Have you ever wondered how weather data is collected or analyzed?
In this article, you'll learn how to create a weather data collection system using Python, Matplotlib, and AWS SDK for Python (boto3). This approach allows you to create and analyze weather data from multiple locations effectively at scale.
Prerequisites
Before you begin, make sure you have:
- AWS Account: You can sign up for a free tier AWS account if you don’t have one. You'll need this to create and access the S3 bucket storing your weather data.
- AWS CLI: You can Install the AWS Command Line Interface to interact with AWS services. You'll use it to configure your credentials and manage your S3 bucket.
- IAM User Account: Create an IAM(Identity Access Management) user with full access and permissions to use the S3 service. You’ll need an IAM User instead of using your main account.
- OpenWeather API Account - You can sign up for a free tier account here. You need an API key to request the weather information.
- Python3.6 or higher
- Basic understanding of Python
Step 1: Configure AWS Credentials in the command line (CLI)
After installing the AWS CLI, You need to configure your AWS CLI to enable you to connect and access your account. Run the following command to configure your AWS CLI:
aws configure
Enter the following details:
AWS_ACCESS_KEY_ID=<your_aws_access_key>
AWS_SECRET_ACCESS_KEY=<your_aws_secret_access_key>
DEFAULT_REGION=<aws_region>
Step 2: Create a virtual environment
After configuring your AWS CLI, you need to create a virtual environment for Python to enable us to isolate all the packages we’ll use in this project in a separate Python environment.
Run the following command to create a virtual environment:
python -m venv <name-of-your-virtual-env-folder>
After creating your virtual environment, you need to activate your virtual environment before installing or using any packages in your virtual environment.
To activate the virtual environment on Windows (with Powershell) run the following command:
.\venv\Script\Activate.ps1
On macOS/Linux:
source venv/bin/activate
Step 3: Installing the packages and libraries
After activating the virtual environment.
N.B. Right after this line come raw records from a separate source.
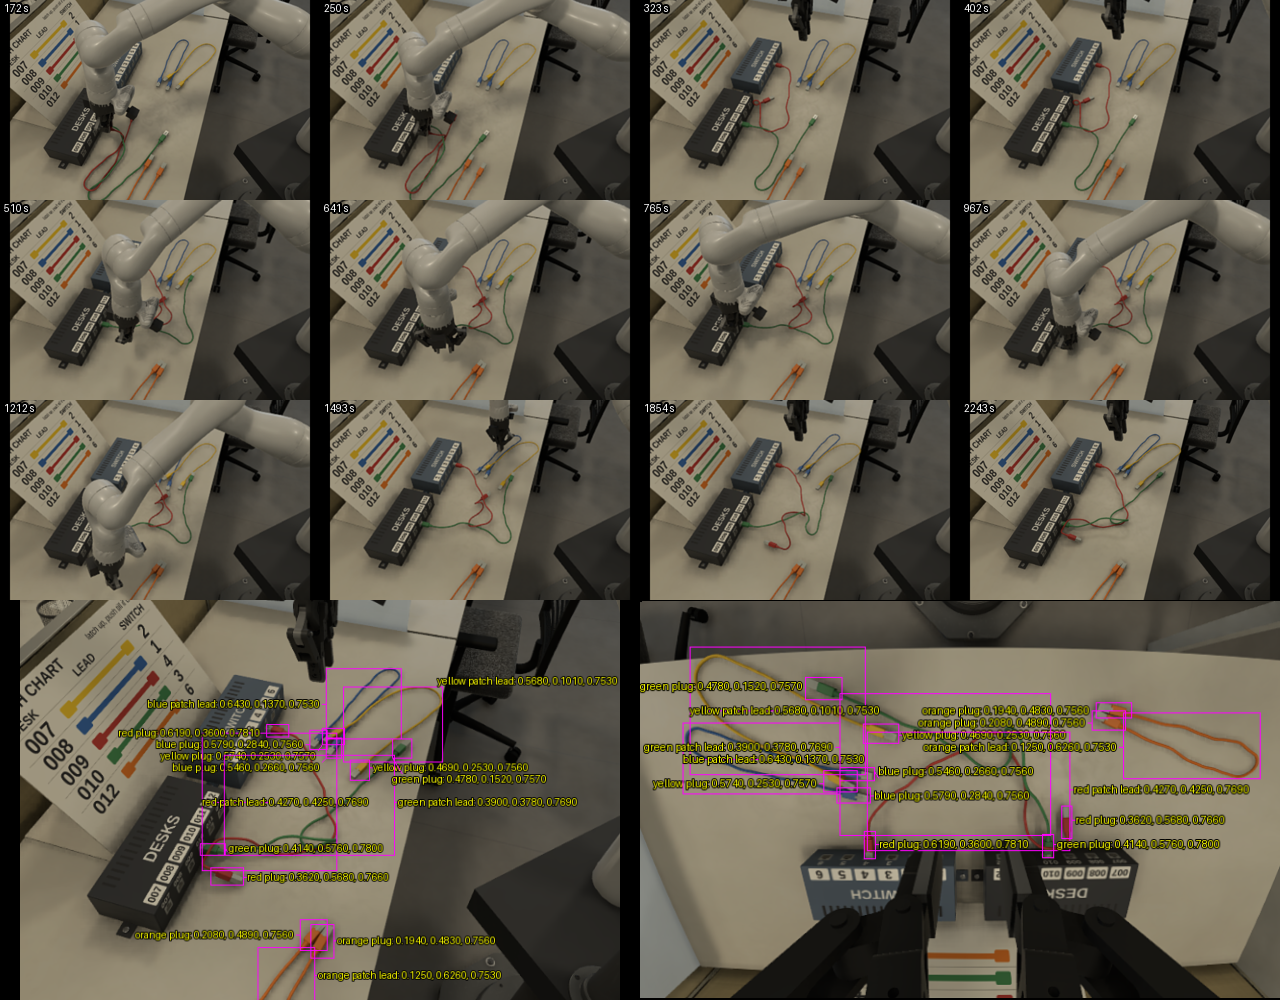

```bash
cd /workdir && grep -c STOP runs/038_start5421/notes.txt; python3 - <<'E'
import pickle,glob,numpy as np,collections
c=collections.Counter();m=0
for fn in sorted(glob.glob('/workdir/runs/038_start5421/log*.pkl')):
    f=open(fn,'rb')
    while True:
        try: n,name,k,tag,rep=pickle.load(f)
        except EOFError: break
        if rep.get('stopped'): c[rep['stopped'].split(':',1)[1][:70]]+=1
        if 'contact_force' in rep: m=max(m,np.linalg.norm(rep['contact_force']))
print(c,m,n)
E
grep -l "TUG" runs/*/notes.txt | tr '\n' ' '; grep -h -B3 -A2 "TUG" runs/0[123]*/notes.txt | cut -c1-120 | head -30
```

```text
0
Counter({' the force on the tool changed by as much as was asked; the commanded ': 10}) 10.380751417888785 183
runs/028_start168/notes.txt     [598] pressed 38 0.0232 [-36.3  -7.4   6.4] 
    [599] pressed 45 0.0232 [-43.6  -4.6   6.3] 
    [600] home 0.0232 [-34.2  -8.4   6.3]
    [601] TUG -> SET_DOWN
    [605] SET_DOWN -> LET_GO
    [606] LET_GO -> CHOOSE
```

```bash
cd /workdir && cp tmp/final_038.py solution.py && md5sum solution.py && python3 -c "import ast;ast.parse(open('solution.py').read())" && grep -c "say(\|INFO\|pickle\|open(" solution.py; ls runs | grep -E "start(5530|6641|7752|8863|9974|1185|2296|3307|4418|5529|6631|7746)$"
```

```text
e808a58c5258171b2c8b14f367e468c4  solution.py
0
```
Run the following command to install the packages or library using the requirements.txt file. This file contains a list of all the tools (also called libraries or packages) you need for this project.
The requirements.txt file will contain the following libraries:
boto3==1.26.137
python-dotenv==1.0.0
requests==2.28.2
matplotlib
pip install -r requirements.txt
Step 4: Configuring the environment variables
Create a .env file in the root directory and configure the following contents:
OPENWEATHER_API_KEY=your_api_key
AWS_BUCKET_NAME=your_bucket_name
Step 5: Creating a Python file
After configuring the environment variables. Create a Python file named weather-dashboard.py.
Our python file will contain the following:
1. Setting Up The WeatherDashboard Class
Let’s start by creating our class constructor that will:
- Fetch weather data from OpenWeather.
- Create a S3 bucket.
- Save fetched data to S3
class WeatherDashboard:
def __init__(self):
self.api_key = os.getenv('OPENWEATHER_API_KEY')
self.bucket_name = os.getenv('AWS_BUCKET_NAME')
self.s3_client = boto3.client('s3')
This code creates a class constructor named WeatherDashboard and stores different methods with each task to be executed. The __init__ method takes a parameter self. self is a reference to the current instance of the class and is used to access variables that belong to the class.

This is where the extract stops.